Last updated on: October 3, 2024, 04:56h.
Alaska’s Eklutna Tribe has begun clearing land for what it hopes will become Alaska’s second casino, The Anchorage Daily News reports.
The tribe has long sought to build an electronic bingo hall on its land 20 miles outside of Anchorage. But it for years hamstrung by Alaska laws that limited the sovereignty – and, by extension, gaming rights — of indigenous people.
Now they hope to benefit from a February 2024 DOJ opinion that granted more authority for Alaska Natives over their lands.
Modest Facility
In May, the federal National Indian Gaming Commission (NIGC) approved the Eklutna’s casino plan, a reversal of its position under the Trump administration. Now the tribe is waiting for signoff from the US Interior Department’s Bureau of Indian Affairs.
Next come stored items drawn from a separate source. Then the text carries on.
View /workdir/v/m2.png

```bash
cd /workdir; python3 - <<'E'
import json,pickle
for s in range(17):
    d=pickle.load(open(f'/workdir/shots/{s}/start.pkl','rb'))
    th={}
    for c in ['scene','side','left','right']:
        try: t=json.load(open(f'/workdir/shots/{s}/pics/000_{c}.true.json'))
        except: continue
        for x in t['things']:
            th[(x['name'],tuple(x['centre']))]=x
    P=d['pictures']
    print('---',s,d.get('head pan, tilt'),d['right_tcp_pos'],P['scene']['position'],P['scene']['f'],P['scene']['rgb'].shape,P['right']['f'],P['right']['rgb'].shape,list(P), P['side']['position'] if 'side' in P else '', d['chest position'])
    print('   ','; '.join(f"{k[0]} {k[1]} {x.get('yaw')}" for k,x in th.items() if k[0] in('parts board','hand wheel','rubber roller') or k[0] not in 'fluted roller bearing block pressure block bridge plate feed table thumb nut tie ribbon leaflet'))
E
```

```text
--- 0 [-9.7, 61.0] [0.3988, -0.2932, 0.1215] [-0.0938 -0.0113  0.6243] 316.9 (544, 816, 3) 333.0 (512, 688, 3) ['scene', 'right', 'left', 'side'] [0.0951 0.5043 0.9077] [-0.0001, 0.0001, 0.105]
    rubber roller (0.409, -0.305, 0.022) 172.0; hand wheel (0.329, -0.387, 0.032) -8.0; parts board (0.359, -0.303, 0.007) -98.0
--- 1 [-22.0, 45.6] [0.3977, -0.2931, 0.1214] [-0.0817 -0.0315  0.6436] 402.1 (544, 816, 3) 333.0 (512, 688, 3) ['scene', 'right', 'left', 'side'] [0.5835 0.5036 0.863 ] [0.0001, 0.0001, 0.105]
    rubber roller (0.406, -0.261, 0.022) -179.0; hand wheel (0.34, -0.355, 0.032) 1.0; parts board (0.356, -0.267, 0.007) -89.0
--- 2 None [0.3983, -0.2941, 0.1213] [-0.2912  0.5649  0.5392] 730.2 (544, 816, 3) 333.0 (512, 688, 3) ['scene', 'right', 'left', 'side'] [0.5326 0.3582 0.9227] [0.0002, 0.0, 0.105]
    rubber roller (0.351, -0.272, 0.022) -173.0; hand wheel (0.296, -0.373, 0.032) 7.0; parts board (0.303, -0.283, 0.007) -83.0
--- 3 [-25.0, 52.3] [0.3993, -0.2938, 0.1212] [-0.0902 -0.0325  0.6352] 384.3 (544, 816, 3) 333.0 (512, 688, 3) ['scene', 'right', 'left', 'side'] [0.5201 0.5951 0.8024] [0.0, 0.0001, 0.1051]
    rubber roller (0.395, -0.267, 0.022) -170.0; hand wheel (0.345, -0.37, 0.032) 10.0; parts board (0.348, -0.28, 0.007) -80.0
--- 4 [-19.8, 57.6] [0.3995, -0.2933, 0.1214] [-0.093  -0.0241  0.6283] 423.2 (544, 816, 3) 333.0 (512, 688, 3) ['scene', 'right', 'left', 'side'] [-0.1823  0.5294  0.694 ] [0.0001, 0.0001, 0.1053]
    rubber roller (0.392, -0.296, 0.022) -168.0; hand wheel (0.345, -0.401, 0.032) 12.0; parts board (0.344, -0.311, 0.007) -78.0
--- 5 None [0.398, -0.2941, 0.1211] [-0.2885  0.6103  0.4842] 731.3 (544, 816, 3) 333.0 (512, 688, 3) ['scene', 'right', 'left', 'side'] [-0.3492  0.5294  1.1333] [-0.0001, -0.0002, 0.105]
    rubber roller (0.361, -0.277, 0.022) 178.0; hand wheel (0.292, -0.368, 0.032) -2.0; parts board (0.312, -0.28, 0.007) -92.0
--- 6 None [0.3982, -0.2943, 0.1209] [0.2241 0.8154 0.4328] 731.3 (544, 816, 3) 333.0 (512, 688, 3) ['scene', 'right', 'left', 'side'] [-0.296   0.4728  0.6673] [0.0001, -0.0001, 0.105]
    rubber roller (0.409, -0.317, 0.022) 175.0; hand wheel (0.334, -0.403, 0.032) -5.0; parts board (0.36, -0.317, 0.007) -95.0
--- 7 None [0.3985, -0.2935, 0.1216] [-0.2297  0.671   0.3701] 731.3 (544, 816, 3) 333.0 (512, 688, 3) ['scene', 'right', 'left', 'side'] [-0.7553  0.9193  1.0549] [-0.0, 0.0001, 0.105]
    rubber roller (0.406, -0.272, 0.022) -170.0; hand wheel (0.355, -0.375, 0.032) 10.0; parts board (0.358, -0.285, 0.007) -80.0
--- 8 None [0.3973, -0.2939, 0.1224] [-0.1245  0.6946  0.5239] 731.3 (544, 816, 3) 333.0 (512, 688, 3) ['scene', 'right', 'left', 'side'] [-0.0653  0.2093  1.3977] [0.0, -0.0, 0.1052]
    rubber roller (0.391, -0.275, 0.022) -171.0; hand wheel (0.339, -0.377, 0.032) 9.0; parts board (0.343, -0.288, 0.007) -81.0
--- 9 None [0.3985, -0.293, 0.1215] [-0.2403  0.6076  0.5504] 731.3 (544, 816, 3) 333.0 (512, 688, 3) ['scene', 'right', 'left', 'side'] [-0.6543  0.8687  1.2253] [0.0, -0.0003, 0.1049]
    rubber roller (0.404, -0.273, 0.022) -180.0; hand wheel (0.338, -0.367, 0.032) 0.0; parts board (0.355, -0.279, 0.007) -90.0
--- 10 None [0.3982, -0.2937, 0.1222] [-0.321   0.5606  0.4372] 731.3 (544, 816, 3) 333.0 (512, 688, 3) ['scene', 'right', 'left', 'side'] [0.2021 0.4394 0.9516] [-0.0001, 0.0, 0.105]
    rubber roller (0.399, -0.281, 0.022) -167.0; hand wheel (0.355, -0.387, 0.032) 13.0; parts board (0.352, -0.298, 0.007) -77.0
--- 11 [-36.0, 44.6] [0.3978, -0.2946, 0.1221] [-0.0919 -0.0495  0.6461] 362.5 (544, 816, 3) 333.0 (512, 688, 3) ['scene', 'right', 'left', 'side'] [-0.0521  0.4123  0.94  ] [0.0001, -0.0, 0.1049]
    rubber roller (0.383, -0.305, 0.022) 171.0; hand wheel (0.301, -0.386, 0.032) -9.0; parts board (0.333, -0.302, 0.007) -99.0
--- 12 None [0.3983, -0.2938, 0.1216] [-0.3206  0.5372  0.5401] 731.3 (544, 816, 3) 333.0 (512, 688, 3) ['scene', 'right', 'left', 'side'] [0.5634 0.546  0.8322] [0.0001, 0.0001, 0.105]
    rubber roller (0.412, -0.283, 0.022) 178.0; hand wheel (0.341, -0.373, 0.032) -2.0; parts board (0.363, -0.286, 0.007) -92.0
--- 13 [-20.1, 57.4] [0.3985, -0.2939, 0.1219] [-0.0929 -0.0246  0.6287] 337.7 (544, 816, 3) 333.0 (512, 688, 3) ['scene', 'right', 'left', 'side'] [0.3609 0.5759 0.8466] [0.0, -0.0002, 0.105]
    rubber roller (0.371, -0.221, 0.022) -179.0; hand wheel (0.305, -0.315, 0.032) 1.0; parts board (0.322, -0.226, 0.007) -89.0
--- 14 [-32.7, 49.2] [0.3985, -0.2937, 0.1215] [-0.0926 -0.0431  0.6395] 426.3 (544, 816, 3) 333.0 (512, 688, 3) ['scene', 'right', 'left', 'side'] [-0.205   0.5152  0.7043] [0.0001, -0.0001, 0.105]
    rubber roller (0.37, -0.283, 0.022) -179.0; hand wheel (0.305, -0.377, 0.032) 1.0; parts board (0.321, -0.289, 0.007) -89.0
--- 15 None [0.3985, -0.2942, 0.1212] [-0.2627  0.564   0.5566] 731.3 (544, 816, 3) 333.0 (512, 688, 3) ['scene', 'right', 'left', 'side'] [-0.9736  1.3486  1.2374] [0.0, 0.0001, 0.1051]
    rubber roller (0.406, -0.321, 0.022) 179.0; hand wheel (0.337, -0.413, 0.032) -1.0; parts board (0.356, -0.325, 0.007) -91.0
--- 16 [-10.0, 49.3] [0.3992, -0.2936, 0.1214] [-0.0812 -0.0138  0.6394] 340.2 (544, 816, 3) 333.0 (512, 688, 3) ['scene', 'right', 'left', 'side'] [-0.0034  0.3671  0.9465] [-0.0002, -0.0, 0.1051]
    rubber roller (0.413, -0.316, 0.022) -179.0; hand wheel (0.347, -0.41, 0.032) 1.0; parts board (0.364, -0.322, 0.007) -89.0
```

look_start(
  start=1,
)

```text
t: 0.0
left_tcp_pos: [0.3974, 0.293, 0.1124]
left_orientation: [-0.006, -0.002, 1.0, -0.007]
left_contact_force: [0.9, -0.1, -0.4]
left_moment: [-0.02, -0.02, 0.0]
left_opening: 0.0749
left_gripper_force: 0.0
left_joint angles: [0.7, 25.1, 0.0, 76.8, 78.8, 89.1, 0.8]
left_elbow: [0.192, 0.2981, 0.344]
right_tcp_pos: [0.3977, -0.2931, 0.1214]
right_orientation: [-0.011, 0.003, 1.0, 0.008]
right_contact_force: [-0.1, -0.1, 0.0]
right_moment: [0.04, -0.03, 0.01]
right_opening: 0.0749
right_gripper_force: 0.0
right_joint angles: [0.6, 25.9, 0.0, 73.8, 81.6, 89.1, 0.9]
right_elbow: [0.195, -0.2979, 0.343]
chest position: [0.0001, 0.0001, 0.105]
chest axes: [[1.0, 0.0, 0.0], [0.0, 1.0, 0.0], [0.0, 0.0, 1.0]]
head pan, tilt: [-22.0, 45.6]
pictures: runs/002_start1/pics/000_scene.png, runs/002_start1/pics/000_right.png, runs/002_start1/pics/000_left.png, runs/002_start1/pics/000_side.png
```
We have started clearing a small amount of land on our proposed project site, however there are still hurdles before us in our decades-long journey to open a potential gaming hall,” Aaron Leggett, president of the Native Village of Eklutna, told the Morning Post of the planned “modest” gaming facility. “We want to work with all stakeholders to make this potential facility a positive project in every possible way.”
Anthony Marnell, CEO of Las Vegas-based casino development firm Marnell Companies, the tribe’s partner on the project, said the casino would open with 350 to 500 class II gaming machines but could expand over time, eventually perhaps hosting as much as 700 machines.
Sovereignty Diminished
Alaska Natives like the Eklutna have a different legal status to their counterparts in other parts of the US. That’s largely because of the Alaska Native Claims Settlement Act (ANCSA) of 1971.
The Act awarded the tribes land and financial compensation, while also recharacterizing them as private corporations as opposed to sovereign nations with sovereign powers.
Under 1988’s Indian Gaming Regulatory Act (IGRA), a tribe must exercise governmental authority over its land to have gaming rights there, and the federal government’s previous position was that the Eklutna did not.
Alaska’s only existing electronic bingo hall is owned by the Metlakatla Indian Community, which declined to sign on to ANCSA.
Game-Changer
This all changed when US Interior Department Solicitor Robert Anderson determined that tribal authority should apply to land allotted to Alaska Natives provided it was not “geographically removed from the tribal community.”
Leggett says he hopes to hear from the Bureau of Indian Affairs by December.
“As a small tribe, we have struggled for decades to develop a strong tribal economy to help support our people and be an even more supportive community partner,” he said. “Our proposed gaming facility presents an important opportunity to reach these goals.”